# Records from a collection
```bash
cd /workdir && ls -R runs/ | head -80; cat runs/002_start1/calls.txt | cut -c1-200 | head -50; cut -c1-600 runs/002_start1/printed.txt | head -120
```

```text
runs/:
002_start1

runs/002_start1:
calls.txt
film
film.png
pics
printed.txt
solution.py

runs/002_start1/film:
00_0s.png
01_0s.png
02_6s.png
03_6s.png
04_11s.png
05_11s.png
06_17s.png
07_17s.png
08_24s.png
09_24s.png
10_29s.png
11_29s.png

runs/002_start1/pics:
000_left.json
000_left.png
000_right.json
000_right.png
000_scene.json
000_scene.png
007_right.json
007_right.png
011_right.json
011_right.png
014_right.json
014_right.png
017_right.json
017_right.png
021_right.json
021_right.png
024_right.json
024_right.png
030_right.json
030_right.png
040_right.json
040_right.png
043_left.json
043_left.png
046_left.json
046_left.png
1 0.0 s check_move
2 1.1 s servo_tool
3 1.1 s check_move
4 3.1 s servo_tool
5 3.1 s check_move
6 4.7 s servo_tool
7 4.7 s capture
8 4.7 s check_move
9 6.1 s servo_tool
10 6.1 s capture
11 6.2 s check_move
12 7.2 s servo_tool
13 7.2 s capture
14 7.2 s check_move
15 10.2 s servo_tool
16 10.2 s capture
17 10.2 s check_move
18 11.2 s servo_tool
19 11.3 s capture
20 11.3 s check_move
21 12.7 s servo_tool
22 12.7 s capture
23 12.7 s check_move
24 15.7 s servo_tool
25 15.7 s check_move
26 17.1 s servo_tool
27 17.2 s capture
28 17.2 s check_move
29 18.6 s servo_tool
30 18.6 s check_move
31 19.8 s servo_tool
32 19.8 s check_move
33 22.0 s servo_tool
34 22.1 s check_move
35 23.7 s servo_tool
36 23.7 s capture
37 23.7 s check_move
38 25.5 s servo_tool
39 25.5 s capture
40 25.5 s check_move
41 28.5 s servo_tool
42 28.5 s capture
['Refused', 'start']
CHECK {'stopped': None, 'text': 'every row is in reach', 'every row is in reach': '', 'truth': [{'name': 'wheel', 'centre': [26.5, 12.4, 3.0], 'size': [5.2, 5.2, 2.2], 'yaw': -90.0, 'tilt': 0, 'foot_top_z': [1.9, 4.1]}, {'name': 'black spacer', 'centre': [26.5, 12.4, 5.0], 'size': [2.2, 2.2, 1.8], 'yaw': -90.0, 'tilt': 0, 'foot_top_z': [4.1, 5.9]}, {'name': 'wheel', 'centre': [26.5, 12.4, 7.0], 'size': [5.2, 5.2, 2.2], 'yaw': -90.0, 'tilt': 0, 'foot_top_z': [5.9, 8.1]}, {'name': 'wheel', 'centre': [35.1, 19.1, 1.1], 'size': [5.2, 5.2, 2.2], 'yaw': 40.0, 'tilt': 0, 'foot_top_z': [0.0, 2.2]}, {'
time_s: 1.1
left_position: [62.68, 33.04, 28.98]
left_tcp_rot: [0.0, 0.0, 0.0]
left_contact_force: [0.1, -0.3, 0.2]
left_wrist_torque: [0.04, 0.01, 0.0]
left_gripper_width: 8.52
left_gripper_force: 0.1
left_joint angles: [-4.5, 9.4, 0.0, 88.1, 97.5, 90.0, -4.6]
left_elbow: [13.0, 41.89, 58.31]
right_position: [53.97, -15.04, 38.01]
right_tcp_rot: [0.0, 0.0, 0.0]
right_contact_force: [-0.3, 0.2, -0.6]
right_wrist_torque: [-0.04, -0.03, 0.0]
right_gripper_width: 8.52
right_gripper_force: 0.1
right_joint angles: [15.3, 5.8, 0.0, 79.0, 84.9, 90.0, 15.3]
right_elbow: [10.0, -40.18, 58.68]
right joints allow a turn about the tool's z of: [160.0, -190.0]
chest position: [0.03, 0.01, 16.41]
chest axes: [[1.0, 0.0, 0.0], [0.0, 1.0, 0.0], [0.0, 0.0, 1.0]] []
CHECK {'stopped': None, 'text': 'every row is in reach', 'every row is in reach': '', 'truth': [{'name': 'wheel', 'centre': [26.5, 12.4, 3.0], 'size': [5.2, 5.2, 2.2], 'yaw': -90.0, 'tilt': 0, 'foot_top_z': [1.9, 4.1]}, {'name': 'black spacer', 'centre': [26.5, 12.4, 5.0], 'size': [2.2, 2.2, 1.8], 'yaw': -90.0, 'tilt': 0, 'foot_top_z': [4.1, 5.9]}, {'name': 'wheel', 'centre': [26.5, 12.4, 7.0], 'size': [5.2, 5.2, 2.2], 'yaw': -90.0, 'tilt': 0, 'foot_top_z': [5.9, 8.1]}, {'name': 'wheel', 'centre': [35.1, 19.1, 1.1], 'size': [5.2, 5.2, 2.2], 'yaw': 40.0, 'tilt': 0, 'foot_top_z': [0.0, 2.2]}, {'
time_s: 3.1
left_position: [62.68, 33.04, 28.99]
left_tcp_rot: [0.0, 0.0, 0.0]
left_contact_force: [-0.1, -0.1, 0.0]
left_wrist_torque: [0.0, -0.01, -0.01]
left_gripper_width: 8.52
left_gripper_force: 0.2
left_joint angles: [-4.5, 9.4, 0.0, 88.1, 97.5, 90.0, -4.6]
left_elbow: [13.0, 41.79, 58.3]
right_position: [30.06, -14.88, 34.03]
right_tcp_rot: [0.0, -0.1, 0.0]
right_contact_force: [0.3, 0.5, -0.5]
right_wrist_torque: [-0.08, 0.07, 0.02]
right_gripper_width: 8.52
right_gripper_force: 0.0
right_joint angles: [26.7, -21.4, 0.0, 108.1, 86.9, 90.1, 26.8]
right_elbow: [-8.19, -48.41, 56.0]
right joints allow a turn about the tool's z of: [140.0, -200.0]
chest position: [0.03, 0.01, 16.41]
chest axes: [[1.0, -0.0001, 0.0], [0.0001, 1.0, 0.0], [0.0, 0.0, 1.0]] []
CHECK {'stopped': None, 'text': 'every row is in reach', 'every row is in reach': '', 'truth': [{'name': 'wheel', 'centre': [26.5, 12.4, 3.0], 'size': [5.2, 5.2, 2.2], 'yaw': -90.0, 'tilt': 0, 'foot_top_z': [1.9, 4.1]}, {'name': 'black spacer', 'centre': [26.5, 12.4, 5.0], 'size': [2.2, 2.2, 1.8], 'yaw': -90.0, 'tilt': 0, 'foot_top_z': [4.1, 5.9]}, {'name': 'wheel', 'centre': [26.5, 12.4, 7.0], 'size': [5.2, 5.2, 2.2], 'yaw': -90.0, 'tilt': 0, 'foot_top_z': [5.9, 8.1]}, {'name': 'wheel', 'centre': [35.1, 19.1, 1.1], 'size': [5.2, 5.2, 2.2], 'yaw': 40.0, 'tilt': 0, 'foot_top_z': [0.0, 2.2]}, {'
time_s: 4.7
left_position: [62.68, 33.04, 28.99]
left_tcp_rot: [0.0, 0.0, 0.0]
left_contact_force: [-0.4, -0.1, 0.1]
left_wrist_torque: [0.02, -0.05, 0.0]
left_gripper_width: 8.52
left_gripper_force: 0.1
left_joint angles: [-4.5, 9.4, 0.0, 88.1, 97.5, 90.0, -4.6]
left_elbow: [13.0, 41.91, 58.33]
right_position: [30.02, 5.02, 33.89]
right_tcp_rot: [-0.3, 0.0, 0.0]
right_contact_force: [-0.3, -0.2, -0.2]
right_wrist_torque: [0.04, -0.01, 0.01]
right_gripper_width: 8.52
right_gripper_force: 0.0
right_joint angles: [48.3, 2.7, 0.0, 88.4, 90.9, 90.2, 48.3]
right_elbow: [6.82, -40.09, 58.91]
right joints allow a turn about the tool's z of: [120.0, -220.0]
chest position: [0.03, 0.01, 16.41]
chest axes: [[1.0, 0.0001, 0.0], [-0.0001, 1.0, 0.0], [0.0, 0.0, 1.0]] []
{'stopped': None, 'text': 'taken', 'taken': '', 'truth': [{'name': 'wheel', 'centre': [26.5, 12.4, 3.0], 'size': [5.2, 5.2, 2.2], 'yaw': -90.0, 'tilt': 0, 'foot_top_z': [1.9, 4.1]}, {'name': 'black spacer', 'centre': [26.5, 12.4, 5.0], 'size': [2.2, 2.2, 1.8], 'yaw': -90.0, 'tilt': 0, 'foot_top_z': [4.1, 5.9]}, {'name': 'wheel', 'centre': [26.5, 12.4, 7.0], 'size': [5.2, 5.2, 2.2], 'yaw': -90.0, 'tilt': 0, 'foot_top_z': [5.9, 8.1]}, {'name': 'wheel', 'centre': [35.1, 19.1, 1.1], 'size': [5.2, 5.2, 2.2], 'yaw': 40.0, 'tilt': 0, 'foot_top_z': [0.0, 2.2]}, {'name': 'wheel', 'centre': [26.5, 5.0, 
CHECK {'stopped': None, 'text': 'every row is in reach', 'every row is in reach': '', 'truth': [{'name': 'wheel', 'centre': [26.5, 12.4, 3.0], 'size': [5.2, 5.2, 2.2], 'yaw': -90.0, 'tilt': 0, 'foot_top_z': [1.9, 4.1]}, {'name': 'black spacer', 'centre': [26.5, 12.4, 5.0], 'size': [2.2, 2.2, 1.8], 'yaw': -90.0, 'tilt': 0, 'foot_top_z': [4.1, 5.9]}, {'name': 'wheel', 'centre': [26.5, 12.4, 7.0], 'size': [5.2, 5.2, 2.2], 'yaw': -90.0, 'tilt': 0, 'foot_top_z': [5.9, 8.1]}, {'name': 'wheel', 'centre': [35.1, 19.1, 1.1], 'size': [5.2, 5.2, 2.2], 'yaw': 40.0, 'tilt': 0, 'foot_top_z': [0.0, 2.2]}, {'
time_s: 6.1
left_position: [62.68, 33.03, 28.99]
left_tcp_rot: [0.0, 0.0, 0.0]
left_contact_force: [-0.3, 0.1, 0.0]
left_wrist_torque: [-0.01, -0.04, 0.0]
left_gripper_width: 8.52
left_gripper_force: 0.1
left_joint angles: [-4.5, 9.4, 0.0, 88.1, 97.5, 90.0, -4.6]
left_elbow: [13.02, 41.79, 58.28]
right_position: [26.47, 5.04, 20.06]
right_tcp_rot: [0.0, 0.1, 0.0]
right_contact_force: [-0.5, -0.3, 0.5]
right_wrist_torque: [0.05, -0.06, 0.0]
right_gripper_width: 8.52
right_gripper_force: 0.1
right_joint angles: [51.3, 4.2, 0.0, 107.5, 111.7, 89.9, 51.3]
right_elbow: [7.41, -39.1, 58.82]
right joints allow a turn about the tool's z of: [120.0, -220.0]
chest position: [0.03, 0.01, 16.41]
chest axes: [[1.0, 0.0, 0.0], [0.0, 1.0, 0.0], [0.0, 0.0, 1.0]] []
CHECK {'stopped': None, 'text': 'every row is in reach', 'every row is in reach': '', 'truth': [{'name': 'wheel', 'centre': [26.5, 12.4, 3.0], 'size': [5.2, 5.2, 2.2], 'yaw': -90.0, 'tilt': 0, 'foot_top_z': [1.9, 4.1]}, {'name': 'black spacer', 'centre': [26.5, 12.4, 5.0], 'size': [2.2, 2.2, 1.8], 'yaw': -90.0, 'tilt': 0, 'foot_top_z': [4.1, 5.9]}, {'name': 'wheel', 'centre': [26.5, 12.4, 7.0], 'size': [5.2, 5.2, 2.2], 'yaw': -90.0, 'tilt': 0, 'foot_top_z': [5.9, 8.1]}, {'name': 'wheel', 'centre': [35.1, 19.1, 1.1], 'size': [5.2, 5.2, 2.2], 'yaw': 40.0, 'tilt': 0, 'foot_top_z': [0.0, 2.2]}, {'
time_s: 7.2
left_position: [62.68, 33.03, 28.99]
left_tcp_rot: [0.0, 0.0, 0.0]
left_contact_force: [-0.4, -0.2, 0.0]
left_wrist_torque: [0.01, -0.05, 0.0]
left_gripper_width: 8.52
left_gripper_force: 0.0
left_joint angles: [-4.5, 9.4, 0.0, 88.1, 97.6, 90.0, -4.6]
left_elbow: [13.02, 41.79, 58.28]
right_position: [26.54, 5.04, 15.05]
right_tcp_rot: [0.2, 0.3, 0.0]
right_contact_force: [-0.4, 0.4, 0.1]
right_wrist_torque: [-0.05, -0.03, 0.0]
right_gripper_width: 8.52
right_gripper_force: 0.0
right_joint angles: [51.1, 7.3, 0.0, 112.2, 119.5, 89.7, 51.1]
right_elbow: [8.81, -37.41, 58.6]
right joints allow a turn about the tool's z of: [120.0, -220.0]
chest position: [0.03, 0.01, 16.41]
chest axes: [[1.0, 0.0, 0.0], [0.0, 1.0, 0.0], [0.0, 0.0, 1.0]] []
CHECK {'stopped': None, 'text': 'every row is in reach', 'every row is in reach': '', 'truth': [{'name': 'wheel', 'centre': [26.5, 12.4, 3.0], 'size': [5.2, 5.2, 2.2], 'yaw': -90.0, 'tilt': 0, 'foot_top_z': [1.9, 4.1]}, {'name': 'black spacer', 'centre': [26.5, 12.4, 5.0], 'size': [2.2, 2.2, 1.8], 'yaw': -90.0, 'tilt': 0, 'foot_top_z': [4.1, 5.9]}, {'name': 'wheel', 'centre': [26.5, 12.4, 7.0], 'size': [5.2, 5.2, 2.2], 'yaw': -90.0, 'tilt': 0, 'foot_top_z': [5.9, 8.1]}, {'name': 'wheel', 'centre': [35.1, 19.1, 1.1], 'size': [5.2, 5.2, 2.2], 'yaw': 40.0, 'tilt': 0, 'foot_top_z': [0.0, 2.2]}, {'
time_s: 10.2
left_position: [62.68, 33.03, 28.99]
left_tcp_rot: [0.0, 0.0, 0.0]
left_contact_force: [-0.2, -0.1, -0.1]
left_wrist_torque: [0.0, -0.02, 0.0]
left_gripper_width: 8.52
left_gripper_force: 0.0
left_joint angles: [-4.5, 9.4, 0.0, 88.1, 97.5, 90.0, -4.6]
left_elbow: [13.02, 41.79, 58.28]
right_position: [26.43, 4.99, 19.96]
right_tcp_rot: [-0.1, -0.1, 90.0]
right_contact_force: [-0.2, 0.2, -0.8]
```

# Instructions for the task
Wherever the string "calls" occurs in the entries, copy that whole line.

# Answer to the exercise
cd /workdir && ls -R runs/ | head -80; cat runs/002_start1/calls.txt | cut -c1-200 | head -50; cut -c1-600 runs/002_start1/printed.txt | head -120
calls.txt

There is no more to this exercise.